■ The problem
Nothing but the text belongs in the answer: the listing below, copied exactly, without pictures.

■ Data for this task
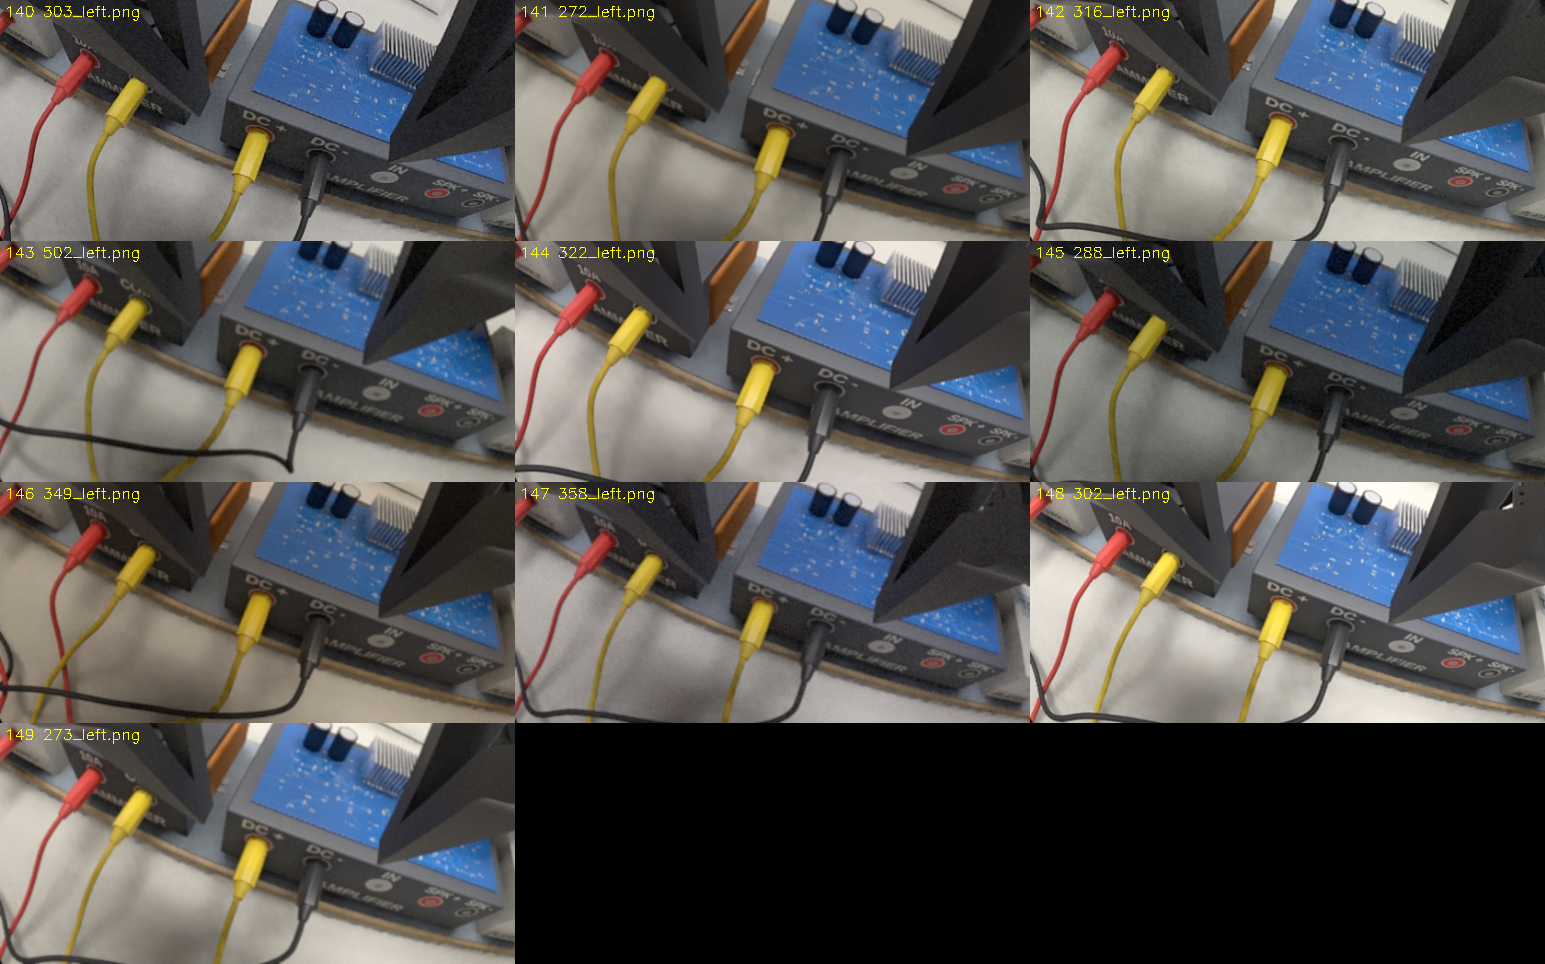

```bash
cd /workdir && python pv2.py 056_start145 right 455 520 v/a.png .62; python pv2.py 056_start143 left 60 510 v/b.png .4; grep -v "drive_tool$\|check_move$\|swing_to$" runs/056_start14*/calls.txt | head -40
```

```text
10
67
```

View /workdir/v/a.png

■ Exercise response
```bash
cd /workdir && python pv2.py 056_start145 right 455 520 v/a.png .62; python pv2.py 056_start143 left 60 510 v/b.png .4; grep -v "drive_tool$\|check_move$\|swing_to$" runs/056_start14*/calls.txt | head -40
```

```text
10
67
```

View /workdir/v/a.png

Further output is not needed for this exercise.